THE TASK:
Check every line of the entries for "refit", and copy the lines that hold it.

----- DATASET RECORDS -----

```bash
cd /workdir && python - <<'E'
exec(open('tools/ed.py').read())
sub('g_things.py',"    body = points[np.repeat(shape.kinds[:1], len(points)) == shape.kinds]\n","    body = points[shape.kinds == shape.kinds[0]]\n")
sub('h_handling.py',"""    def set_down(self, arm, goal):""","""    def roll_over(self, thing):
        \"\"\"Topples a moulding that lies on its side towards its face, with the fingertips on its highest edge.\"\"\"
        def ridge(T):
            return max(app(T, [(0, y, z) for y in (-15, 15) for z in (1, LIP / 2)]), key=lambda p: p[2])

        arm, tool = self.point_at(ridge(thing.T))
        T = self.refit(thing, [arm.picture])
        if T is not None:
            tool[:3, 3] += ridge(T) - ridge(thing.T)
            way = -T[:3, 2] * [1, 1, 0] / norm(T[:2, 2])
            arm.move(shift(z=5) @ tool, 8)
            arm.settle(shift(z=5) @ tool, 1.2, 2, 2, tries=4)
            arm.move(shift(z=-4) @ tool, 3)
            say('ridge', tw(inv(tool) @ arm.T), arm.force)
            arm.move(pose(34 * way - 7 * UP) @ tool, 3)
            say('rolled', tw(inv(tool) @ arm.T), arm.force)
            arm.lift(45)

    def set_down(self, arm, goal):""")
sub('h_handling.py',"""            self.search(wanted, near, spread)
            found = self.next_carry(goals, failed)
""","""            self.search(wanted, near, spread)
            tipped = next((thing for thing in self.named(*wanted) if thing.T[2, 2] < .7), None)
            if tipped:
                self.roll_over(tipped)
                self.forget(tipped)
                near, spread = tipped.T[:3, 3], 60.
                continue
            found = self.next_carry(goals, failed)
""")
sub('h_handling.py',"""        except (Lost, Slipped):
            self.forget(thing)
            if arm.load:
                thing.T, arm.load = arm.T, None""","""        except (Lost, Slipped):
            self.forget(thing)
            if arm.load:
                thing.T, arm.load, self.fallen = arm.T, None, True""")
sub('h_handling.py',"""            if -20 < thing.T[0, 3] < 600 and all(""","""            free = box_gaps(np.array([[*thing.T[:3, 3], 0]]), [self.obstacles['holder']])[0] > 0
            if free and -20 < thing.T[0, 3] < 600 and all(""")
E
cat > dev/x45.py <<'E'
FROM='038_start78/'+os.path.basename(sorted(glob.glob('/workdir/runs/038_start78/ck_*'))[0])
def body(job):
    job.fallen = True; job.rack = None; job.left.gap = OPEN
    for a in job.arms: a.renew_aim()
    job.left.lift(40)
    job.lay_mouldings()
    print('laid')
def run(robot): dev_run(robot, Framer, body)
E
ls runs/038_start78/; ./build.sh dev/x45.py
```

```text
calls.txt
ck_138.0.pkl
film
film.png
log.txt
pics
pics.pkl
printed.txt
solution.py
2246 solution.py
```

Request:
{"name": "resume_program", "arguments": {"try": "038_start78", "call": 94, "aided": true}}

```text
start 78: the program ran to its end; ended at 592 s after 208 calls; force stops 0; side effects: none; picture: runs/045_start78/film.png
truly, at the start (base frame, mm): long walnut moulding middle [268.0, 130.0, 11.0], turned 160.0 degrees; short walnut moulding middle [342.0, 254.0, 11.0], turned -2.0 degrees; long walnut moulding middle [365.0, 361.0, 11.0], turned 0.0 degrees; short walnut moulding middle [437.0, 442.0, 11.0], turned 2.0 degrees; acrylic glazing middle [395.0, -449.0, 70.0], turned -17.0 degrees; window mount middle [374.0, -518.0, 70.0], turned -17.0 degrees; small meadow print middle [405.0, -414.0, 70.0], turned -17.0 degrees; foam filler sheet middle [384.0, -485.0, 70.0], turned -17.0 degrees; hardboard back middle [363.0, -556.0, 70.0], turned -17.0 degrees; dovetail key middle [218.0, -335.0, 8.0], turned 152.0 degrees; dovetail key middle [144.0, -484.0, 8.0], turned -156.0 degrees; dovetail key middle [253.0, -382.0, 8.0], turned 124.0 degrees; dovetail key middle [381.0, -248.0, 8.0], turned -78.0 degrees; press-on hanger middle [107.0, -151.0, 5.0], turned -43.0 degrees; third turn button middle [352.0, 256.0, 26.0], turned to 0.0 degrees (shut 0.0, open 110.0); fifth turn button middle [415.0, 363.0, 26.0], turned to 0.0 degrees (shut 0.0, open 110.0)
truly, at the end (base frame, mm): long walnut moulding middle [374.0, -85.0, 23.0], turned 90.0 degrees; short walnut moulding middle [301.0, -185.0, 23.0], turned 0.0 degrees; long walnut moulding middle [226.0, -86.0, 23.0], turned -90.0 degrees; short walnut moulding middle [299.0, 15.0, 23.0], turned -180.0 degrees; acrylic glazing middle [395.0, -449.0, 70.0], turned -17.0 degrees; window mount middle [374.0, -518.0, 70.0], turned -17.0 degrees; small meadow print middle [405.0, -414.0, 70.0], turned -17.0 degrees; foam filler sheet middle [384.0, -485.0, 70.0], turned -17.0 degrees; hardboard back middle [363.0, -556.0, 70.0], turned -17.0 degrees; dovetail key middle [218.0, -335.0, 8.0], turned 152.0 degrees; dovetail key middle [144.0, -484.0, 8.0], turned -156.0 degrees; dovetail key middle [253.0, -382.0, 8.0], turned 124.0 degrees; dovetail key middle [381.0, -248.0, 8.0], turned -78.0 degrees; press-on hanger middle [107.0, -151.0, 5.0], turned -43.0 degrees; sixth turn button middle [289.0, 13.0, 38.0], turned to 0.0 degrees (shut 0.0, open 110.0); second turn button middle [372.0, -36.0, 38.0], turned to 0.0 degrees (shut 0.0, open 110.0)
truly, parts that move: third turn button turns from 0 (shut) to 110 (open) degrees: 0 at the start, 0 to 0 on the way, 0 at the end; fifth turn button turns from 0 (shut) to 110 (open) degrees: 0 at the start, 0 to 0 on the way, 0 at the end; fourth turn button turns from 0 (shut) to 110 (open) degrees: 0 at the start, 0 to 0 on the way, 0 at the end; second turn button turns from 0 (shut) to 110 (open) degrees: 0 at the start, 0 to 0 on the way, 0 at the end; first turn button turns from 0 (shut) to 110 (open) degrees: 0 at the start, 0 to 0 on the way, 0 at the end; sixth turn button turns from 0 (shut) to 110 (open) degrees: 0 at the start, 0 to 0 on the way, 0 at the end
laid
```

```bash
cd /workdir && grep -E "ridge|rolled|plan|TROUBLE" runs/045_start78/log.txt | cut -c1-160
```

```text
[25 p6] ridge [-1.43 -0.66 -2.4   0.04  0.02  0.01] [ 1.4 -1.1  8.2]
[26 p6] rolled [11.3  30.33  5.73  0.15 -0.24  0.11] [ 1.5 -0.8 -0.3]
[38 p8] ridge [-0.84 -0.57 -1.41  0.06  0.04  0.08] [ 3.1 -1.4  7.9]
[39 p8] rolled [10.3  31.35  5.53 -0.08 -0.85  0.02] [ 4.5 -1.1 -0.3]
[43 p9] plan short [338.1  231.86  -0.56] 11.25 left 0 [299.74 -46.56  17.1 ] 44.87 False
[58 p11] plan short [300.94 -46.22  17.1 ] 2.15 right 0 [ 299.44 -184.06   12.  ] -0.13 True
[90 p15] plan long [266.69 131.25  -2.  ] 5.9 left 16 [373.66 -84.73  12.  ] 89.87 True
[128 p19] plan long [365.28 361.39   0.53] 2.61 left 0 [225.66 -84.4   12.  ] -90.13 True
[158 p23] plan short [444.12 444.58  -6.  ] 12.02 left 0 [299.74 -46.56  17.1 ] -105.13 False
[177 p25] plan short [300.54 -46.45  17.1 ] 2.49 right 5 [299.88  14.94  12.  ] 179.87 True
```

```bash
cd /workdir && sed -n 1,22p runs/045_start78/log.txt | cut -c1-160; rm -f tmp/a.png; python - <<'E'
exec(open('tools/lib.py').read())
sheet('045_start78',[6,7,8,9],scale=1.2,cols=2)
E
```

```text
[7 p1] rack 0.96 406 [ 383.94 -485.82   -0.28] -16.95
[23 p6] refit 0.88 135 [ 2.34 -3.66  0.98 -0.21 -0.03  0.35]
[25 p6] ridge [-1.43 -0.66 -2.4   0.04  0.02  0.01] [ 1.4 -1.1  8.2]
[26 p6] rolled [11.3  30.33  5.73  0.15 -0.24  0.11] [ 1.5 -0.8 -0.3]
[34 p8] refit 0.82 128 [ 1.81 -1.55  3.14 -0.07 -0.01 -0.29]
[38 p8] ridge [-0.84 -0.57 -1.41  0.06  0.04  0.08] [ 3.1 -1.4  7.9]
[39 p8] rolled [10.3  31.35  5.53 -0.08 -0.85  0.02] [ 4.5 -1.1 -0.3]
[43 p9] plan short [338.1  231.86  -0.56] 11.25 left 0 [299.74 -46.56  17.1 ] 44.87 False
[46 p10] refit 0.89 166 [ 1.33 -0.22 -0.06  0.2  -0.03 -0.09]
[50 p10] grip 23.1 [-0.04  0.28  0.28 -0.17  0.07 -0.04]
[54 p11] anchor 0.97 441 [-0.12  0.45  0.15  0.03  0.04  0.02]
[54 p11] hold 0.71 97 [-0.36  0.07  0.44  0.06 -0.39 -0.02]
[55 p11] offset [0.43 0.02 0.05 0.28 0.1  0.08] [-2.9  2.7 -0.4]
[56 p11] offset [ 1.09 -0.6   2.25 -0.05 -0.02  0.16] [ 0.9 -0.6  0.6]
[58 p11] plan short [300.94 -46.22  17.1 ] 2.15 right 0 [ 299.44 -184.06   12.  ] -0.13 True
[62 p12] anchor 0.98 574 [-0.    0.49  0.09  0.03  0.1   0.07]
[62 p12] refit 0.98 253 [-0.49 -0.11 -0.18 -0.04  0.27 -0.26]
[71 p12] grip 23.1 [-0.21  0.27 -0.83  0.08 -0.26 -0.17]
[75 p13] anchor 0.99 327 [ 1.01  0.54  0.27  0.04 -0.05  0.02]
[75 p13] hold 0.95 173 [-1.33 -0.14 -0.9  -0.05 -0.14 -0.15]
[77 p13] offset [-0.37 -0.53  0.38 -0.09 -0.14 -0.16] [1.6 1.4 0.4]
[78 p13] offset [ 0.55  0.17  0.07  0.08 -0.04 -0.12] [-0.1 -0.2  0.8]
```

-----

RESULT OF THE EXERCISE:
        T = self.refit(thing, [arm.picture])
[23 p6] refit 0.88 135 [ 2.34 -3.66  0.98 -0.21 -0.03  0.35]
[34 p8] refit 0.82 128 [ 1.81 -1.55  3.14 -0.07 -0.01 -0.29]
[46 p10] refit 0.89 166 [ 1.33 -0.22 -0.06  0.2  -0.03 -0.09]
[62 p12] refit 0.98 253 [-0.49 -0.11 -0.18 -0.04  0.27 -0.26]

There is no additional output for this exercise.